Over-editing before the idea is whole. Voice lives in the rough draft. The first pass at a line — before you've polished it, before you've compared it to other lines, before you've made it technically tidy — often has the most you in it. Over-editing can produce a technically correct lyric that no longer sounds like you. Edit for clarity and craft, but do it after the idea is complete, not while it's forming.
Exercise: The Unfiltered Draft
Set a timer for 8 minutes.
Write a verse about something that actually happened to you. A specific event. A real moment. Not a feeling in the abstract — an actual thing that occurred: a conversation, an argument, a drive, a phone call, an afternoon that went wrong or right.
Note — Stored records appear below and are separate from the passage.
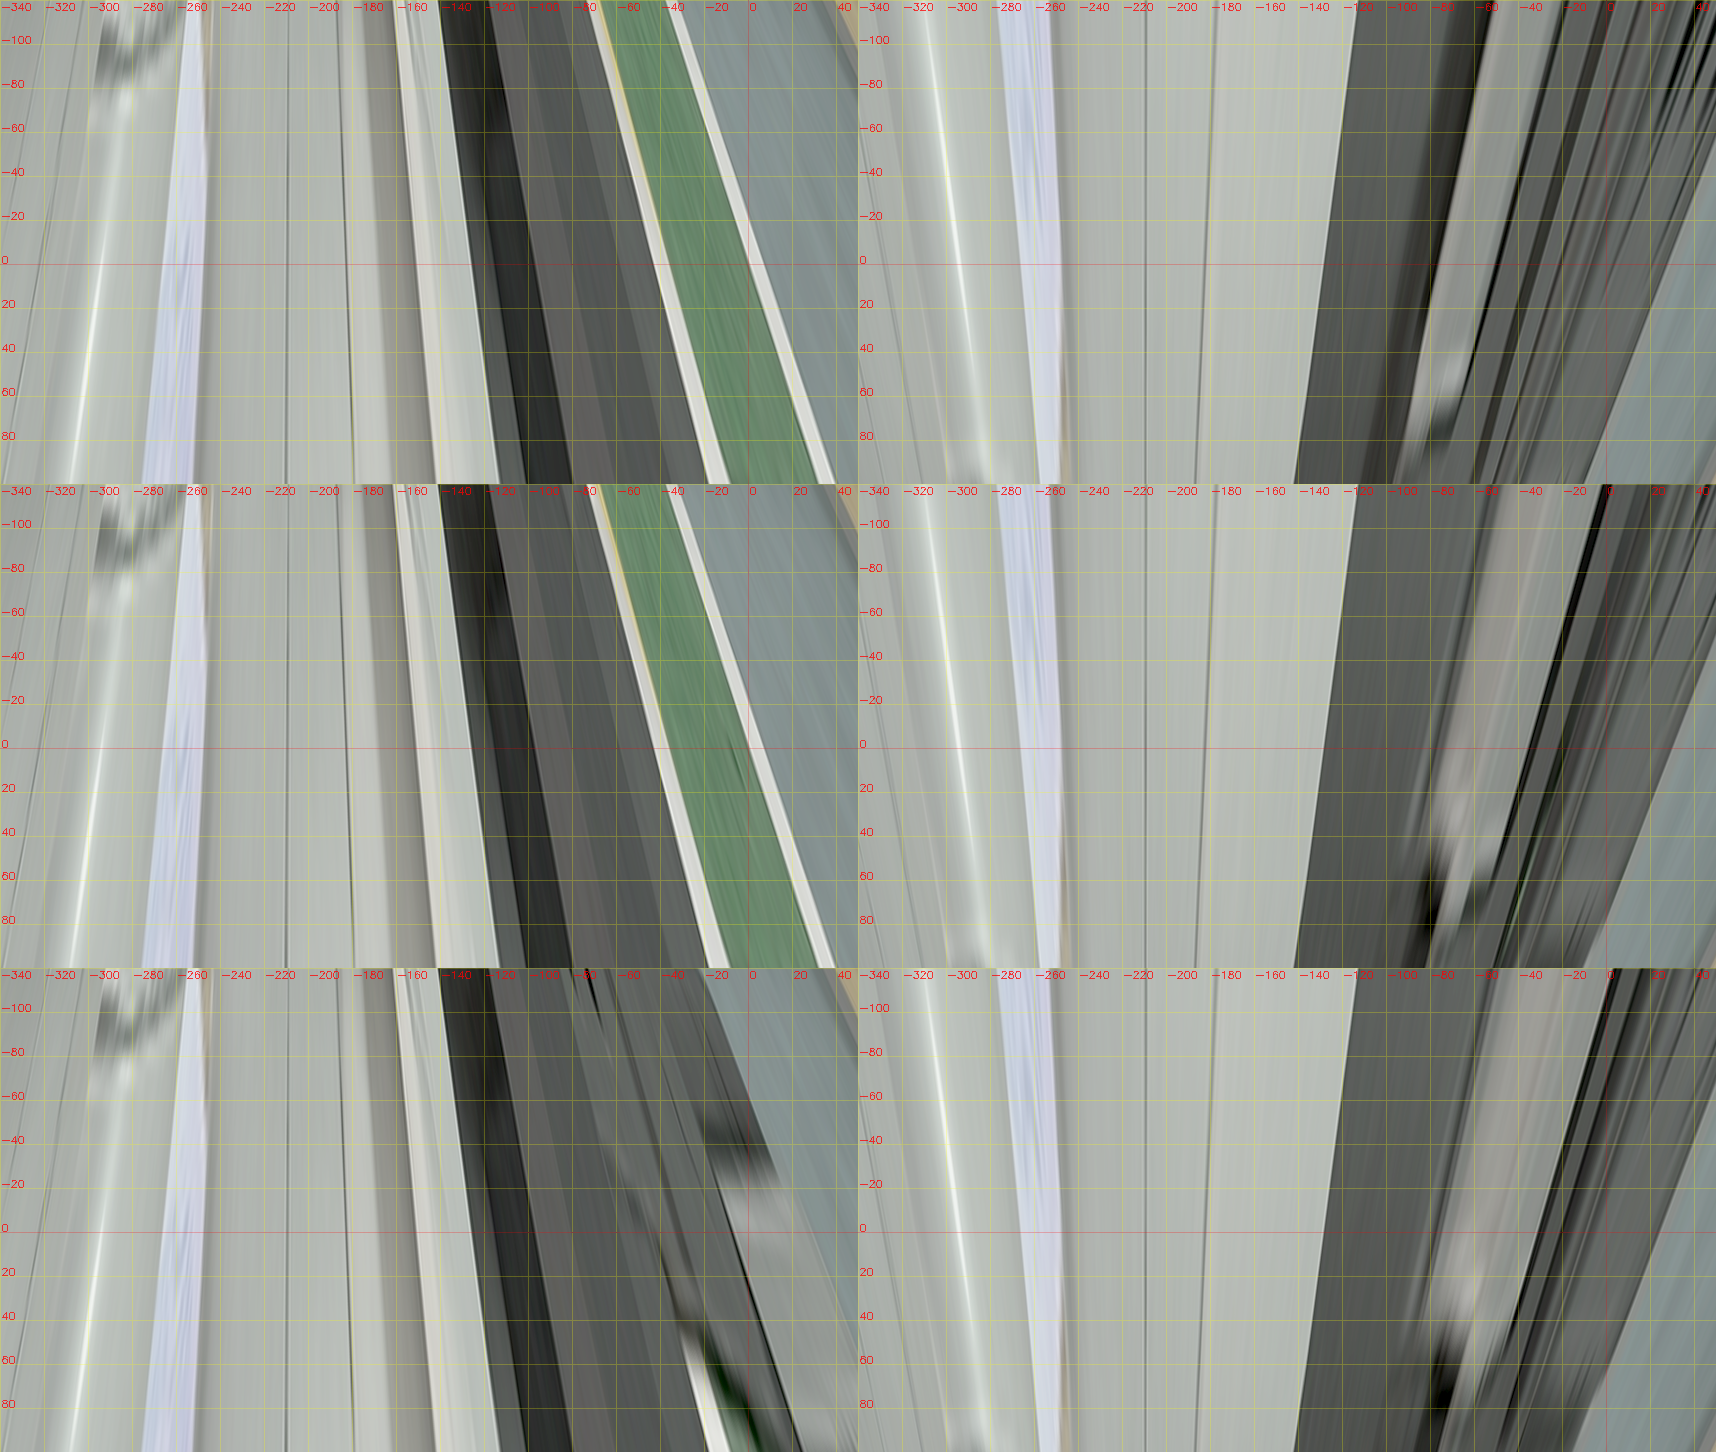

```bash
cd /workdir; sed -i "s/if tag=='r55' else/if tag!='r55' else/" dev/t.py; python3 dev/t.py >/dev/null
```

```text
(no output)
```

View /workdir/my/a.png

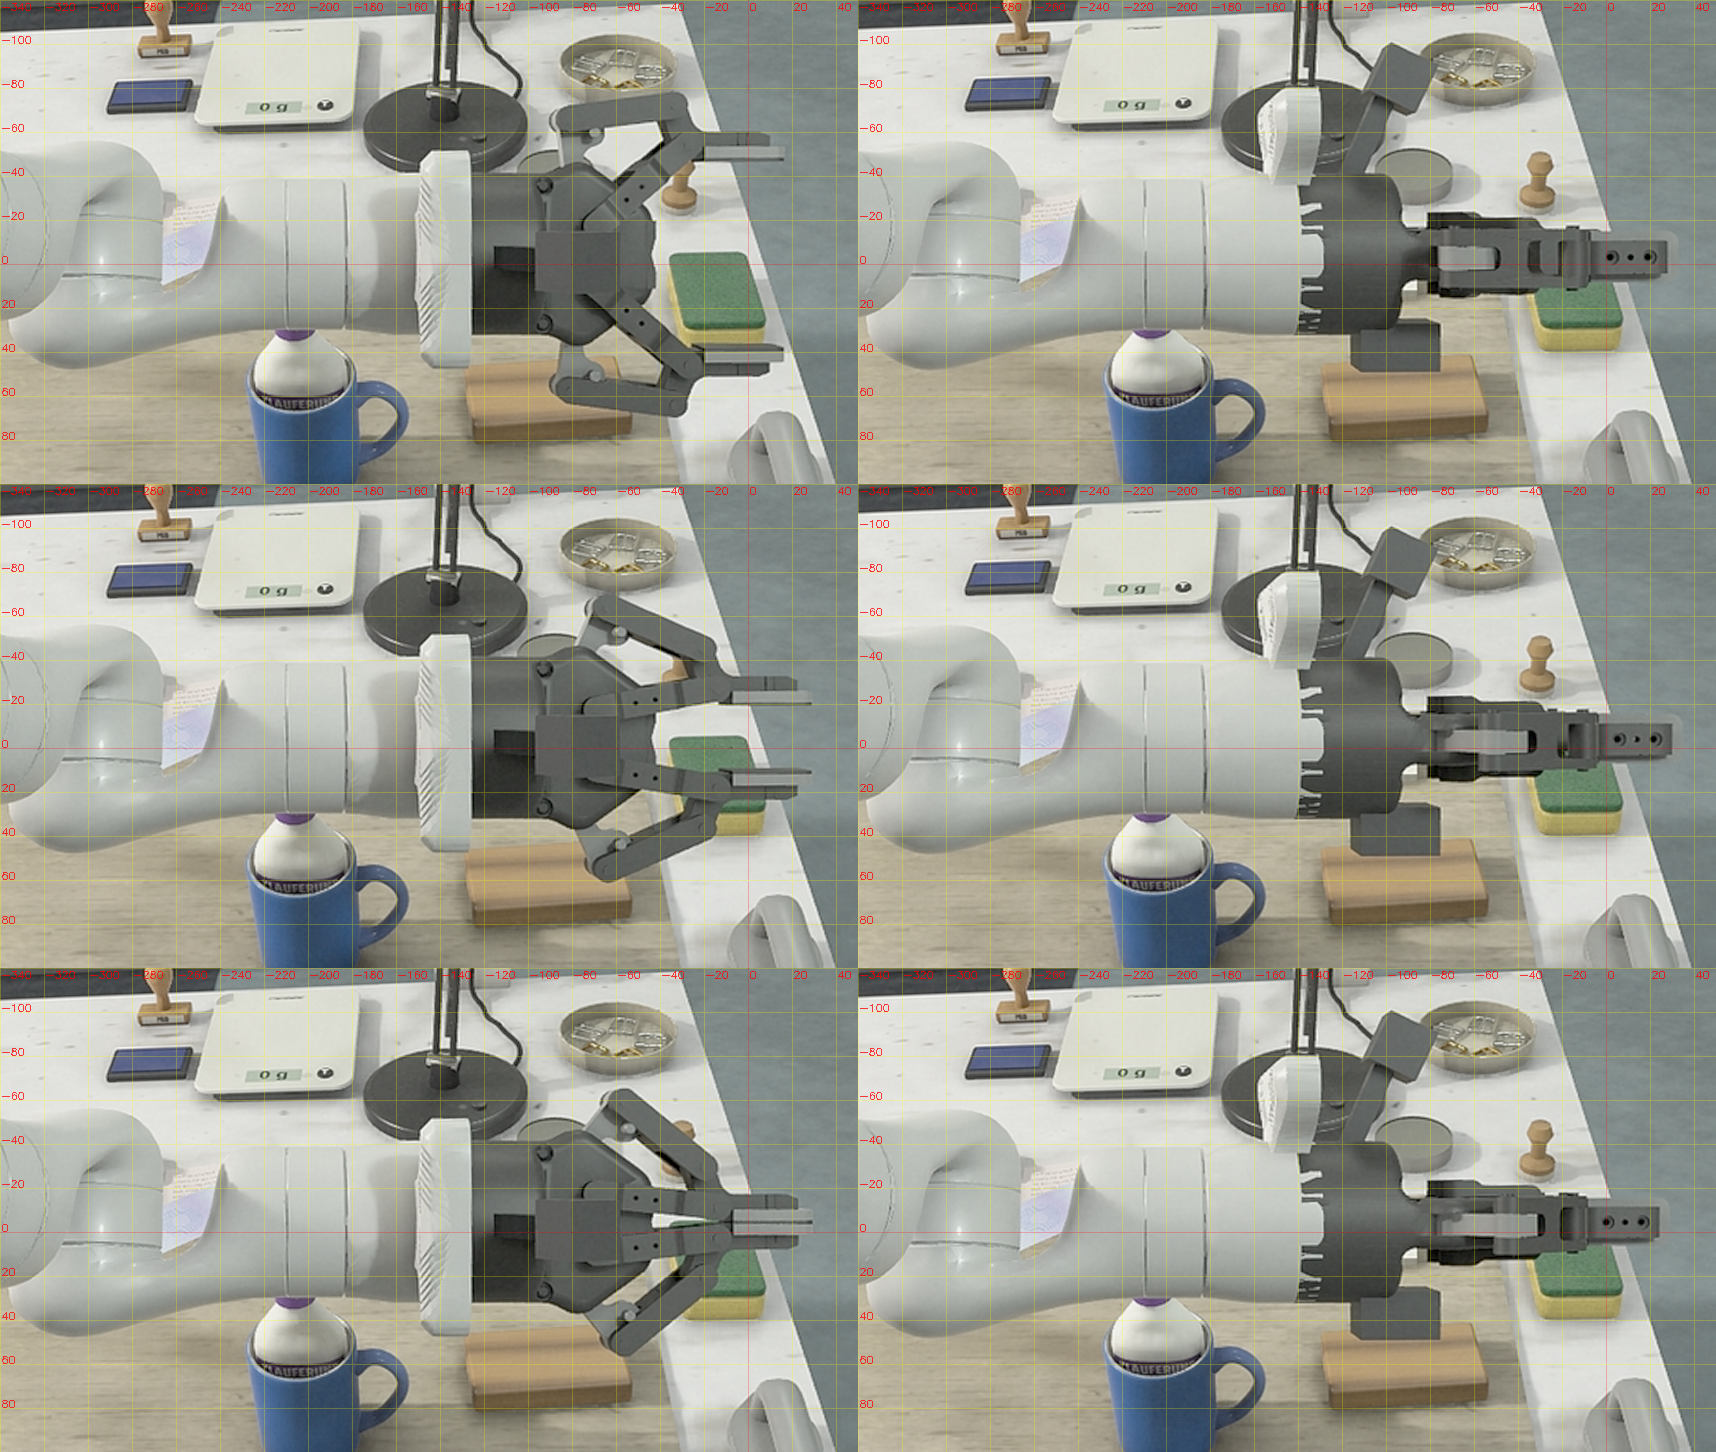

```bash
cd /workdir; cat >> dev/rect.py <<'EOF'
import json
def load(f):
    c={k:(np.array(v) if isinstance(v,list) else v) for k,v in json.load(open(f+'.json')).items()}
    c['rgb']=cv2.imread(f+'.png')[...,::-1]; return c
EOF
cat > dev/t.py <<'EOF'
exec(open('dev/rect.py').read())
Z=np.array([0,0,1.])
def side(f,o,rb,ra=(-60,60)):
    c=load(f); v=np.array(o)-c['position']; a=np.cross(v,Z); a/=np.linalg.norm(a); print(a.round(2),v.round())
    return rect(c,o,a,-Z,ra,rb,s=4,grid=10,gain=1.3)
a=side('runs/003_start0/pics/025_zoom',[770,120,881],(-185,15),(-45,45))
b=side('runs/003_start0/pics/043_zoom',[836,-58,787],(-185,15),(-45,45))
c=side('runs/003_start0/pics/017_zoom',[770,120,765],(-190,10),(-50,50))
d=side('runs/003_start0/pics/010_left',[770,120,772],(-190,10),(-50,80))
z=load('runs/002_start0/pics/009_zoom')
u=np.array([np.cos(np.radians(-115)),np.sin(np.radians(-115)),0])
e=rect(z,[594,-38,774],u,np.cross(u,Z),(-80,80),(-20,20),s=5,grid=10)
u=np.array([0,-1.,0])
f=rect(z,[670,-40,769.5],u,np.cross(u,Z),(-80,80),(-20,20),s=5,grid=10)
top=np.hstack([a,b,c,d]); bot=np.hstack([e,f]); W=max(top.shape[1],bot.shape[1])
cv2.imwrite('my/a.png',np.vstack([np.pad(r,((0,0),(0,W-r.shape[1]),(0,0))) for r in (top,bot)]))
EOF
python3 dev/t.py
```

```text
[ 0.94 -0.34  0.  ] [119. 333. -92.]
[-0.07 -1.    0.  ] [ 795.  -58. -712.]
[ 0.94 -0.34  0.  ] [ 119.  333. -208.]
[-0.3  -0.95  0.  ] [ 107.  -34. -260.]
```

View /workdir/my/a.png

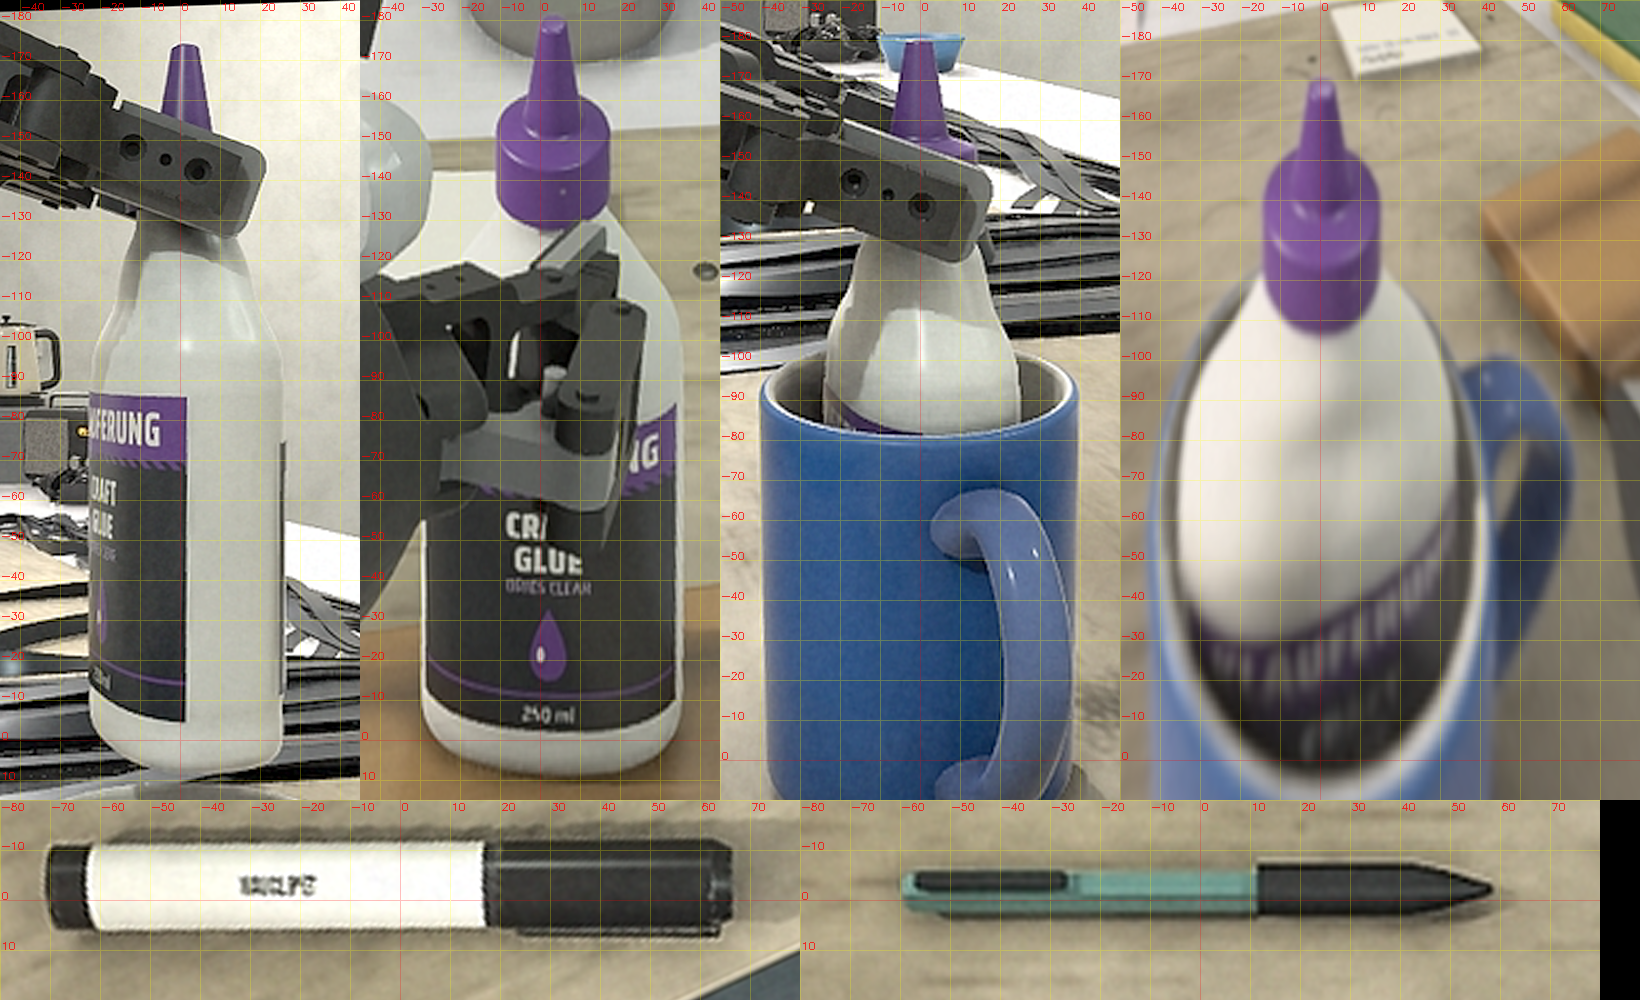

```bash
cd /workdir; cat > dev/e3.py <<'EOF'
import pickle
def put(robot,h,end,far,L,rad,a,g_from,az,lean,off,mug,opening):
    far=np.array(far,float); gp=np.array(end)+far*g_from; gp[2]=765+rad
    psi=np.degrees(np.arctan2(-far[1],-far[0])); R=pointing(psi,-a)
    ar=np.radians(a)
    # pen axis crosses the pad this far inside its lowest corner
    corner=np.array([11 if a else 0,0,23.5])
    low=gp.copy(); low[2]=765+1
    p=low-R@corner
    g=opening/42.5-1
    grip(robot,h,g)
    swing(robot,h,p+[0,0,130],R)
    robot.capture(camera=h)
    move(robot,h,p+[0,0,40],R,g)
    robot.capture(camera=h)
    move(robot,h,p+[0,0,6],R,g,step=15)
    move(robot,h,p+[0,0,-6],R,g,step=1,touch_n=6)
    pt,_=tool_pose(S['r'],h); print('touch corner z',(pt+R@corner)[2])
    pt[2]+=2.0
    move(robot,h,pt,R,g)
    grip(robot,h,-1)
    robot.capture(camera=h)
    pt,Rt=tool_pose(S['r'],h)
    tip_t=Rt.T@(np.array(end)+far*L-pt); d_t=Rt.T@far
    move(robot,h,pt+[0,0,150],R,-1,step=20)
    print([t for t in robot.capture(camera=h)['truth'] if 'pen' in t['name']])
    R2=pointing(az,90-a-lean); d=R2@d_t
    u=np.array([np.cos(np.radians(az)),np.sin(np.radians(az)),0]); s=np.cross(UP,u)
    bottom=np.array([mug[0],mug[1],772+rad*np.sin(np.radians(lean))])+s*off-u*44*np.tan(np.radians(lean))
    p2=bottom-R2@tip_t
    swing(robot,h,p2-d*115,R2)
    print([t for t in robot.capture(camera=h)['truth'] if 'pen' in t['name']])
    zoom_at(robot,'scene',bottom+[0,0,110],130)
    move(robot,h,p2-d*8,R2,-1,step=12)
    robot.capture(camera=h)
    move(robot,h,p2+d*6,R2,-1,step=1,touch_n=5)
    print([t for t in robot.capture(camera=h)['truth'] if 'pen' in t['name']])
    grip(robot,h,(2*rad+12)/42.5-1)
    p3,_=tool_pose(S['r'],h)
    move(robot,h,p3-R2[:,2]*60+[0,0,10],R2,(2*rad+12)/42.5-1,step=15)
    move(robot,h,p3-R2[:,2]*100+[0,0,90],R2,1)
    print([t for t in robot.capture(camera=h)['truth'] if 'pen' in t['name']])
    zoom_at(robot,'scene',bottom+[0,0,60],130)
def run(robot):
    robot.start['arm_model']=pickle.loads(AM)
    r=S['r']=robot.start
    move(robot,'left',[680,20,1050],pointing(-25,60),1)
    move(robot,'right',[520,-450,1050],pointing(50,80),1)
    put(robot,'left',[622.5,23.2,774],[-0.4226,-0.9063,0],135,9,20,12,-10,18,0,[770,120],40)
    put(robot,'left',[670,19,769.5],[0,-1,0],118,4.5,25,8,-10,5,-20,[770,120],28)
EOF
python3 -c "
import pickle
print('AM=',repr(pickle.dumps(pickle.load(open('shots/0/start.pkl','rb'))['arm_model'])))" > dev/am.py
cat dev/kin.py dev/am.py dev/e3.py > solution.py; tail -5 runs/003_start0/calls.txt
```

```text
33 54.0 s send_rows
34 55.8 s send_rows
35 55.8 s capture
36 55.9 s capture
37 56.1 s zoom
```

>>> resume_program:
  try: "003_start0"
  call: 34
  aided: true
Rules: no rhyme required. No editing until the timer stops. If you write something that feels too raw, keep going. If you write something that feels stupid, keep going. The timer is the only authority. Write through the discomfort. Write through the voice in your head that says this isn't good enough. The voice saying it isn't good enough? That's the approval-seeking mechanism trying to shut you down before you write the real thing.
When the timer stops, read what you wrote. Find the one line in it that feels most like you — the one that you could only have written, the one a stranger couldn't have predicted. That's your voice showing up. That's what you're trying to keep.
Your voice is not something you build from the outside in. It's something you stop burying. Start here.